Un restauro esemplare 

Per finire, voglio aggiungere qualche parola sul restauro architettonico a cui l’Abbazia del Goleto è stata recentemente sottoposta (2001c-2007c), con risultati che giudico più che degni di menzione e apprezzamento. Si direbbe a tal riguardo che i fondi europei impiegati per eseguire i vari interventi siano stati molto ben spesi.

Un progetto di restauro architettonico non è altro che un progetto tout court, di qualsiasi tipo o genere, e continua a sorprendere il fatto che nelle storie dell’architettura gli interventi costruttivi ex novo siano quasi sempre tenuti distinti dagli interventi conservativi. 

Prospettiva fotografica dall’interno della ‘Chiesa di Vaccaro’ verso il loggiato d’ingresso. Si osservi la pavimentazione originaria in mattonelle di cotto, entro la quale spiccano i cerchi concentrici di pietra chiara che enfatizzano l’impianto centrico dell’edificio.
Il percorso di passaggio dal cortile delle monache alla ‘Chiesa di Vaccaro’
Il cortile delle monache con la ‘Torre Febronia’ fatta erigere dalla Badessa che le diede il nome, mediante il reimpiego di molti e pregevoli manufatti lapidei provenienti dal Mausoleo di Marcus Paccius Marcellus

In tutti i casi, si tratta infatti di immaginare, creare, ideare, selezionare, valutare, soppesare, verificare, controllare, etc. per giungere alla soluzione più convincente.

Il tutto fatto in maniera ‘critica’ (ovvero ‘giudiziosa’, se mi si consente), secondo l’insegnamento del famoso teorico Cesare Brandi, la cui eredità è tenuta viva dal professor Giovanni Carbonara che nel campo del restauro architettonico è un’autorità.

Ebbene, il restauro dell’Abbazia del Goleto, progettato e diretto come capo team dall’architetto Angelo Verderosa, può essere considerato esemplare per come dimostra di aver saputo valorizzare sapientemente il concetto della ‘riflessione critica’ in merito alle scelte tecniche ed estetiche che sono state compiute.

Altra immagine del cortile delle monache entro il quale s’erge possente la ‘Torre Febronia’
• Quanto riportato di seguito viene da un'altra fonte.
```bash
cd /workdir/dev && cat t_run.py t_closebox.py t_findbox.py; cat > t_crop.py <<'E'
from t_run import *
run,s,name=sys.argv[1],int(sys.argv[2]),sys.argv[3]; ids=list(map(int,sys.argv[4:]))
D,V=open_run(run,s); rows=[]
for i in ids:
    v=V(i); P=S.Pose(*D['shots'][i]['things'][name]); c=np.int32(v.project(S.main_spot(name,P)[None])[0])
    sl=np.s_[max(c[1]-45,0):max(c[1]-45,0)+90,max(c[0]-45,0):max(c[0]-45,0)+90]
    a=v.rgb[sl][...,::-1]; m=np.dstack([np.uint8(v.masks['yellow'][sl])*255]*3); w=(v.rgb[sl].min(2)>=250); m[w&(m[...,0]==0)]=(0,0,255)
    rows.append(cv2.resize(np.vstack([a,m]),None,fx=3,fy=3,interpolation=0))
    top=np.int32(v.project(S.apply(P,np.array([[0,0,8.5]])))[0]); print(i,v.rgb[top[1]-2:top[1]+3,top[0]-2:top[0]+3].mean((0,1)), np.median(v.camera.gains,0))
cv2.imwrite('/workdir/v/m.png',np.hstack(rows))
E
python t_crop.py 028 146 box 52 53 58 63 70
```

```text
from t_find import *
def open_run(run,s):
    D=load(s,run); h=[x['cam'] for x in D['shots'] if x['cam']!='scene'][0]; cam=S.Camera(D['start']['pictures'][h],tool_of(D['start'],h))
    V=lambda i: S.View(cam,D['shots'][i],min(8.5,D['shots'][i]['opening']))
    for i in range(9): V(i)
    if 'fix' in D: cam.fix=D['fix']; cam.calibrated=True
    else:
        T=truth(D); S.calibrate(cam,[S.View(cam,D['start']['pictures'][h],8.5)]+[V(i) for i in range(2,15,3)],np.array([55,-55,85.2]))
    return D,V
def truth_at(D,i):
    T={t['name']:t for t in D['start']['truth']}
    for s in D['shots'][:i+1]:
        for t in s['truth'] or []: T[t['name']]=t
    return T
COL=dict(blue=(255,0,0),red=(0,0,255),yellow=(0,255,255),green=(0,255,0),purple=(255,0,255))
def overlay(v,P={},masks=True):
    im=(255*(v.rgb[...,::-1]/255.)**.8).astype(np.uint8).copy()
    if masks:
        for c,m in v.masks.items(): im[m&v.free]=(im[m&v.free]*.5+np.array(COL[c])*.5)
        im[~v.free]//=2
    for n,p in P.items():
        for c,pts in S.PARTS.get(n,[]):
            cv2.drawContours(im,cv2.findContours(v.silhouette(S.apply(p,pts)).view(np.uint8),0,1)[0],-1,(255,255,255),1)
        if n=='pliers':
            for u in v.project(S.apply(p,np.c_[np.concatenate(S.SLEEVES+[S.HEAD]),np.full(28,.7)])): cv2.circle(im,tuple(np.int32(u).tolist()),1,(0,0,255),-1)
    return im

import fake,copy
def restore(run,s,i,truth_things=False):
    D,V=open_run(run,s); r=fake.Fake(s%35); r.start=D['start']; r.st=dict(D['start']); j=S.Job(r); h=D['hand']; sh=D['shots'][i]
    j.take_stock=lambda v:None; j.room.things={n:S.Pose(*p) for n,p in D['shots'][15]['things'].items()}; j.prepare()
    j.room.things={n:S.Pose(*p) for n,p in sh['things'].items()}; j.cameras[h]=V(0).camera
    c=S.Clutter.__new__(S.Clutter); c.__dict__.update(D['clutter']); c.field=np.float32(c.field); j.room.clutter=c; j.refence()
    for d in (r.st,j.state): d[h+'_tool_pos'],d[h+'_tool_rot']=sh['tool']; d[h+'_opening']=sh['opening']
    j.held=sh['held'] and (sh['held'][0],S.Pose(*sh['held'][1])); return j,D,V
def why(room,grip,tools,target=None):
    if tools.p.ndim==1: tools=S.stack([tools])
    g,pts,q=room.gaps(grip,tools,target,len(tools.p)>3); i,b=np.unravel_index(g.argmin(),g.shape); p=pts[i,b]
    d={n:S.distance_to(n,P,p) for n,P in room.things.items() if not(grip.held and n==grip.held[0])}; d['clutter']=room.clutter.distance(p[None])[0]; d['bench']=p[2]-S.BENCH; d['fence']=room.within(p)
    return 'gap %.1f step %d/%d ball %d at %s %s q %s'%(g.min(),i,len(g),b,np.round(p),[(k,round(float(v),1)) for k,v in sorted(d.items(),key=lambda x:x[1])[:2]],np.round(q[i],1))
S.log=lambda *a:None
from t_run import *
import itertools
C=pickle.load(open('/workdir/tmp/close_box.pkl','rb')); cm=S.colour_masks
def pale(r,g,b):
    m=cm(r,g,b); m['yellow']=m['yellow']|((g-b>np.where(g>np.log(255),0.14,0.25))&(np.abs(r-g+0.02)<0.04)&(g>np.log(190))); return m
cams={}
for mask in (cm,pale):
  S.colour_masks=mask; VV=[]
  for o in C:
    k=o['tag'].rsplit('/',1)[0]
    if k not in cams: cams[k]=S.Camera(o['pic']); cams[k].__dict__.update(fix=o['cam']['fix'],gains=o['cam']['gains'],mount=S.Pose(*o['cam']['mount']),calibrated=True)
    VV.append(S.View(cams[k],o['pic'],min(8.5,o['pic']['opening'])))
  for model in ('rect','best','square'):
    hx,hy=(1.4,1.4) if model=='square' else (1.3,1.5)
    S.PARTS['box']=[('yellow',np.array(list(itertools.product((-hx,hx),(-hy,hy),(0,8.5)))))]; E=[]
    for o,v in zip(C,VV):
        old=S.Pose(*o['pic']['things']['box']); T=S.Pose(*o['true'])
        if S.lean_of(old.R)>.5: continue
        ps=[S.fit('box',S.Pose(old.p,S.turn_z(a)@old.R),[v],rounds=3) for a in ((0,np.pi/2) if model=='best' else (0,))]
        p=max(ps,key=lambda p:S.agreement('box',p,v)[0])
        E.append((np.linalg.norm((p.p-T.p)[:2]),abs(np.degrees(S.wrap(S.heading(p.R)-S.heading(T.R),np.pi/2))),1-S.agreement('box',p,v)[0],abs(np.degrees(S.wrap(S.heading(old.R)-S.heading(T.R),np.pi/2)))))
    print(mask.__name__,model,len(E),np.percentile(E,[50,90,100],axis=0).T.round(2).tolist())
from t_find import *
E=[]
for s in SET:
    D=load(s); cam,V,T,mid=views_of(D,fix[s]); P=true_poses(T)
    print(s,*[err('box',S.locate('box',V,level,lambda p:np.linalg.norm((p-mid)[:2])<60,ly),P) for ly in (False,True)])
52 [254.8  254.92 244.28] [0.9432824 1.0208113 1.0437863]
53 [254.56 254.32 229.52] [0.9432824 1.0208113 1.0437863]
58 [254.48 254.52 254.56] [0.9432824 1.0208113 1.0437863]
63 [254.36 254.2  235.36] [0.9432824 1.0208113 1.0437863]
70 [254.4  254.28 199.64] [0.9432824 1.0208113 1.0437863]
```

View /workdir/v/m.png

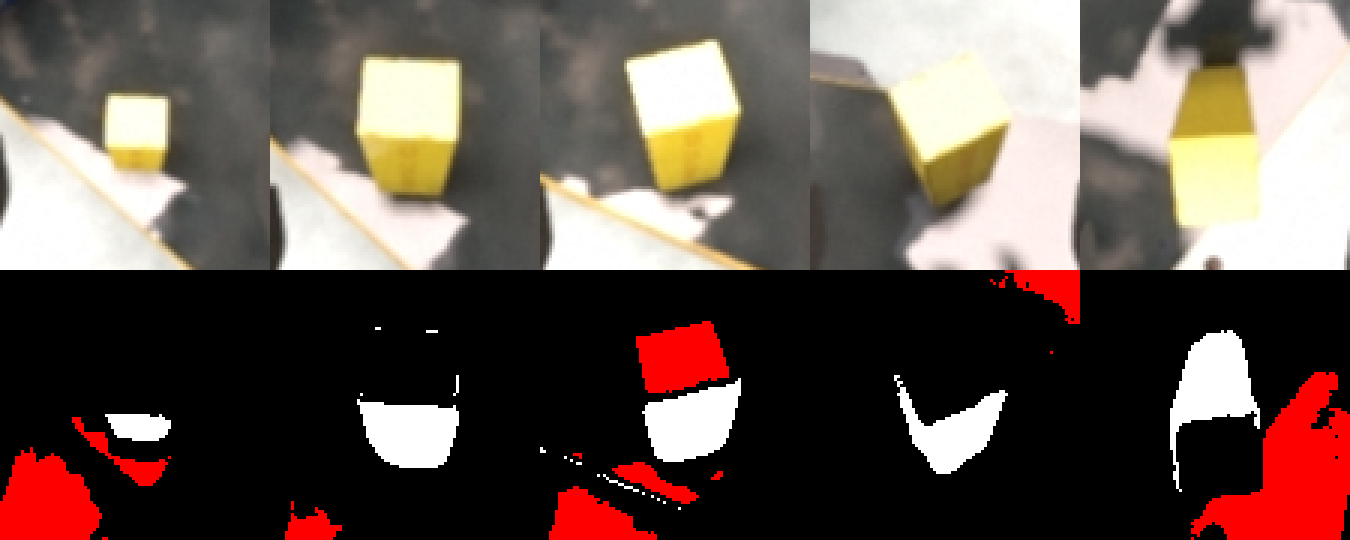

Conservazione rigorosa e innovazione cauta (talvolta integrativa) sono i poli dialettici sui quali il restauro recente dell’Abbazia del Goleto appare imperniato.  Un restauro che è stato anche un recupero funzionale, un ammodernamento impiantistico e tecnologico, un  riassetto degli ambiti fruitivi, che ha tenuto conto della primaria specificità del monumento che è quella di essere un palinsesto (in senso etimologico) di interventi eseguiti nel corso di una storia spesso funestata da rovinosi terremoti.

 

Ancora il cortile delle monache di cui si osservano, sulla sinistra, le pietre d’epoca romana inserite nella muratura della ‘Torre Febronia’

Ciò significa che si possono al contempo ammirare, tra le tante altre cose, i resti restaurati degli stucchi settecenteschi che coprivano le pareti della ‘Chiesa di Vaccaro, come pure i tetti (rifatti) di alcuni ambienti recuperati, che utilizzano semplici e ‘neutri’ artefatti lignei ‘moderni’. Molte e più precise informazioni tecniche sono comunque leggibili nelle pagine web dedicate al laborioso intervento. 

Altra immagine della parte esterna dell’abbazia, ove le mura di pietra a vista si relazionano all’antistante giardino di siepi e aiuole

Complimenti agli autori del restauro, ai finanziatori, agli attuatori del progetto integrato, e ai Piccoli Fratelli della Comunità Jesus Caritas, ispirata a Charles De Foucauld, che dal 1990 mantengono l’abbazia del Goleto in eccellenti condizioni di pulizia e decoro, rendendola un pregevole presidio di civiltà negli sconfinati paesaggi dell’Irpinia interna.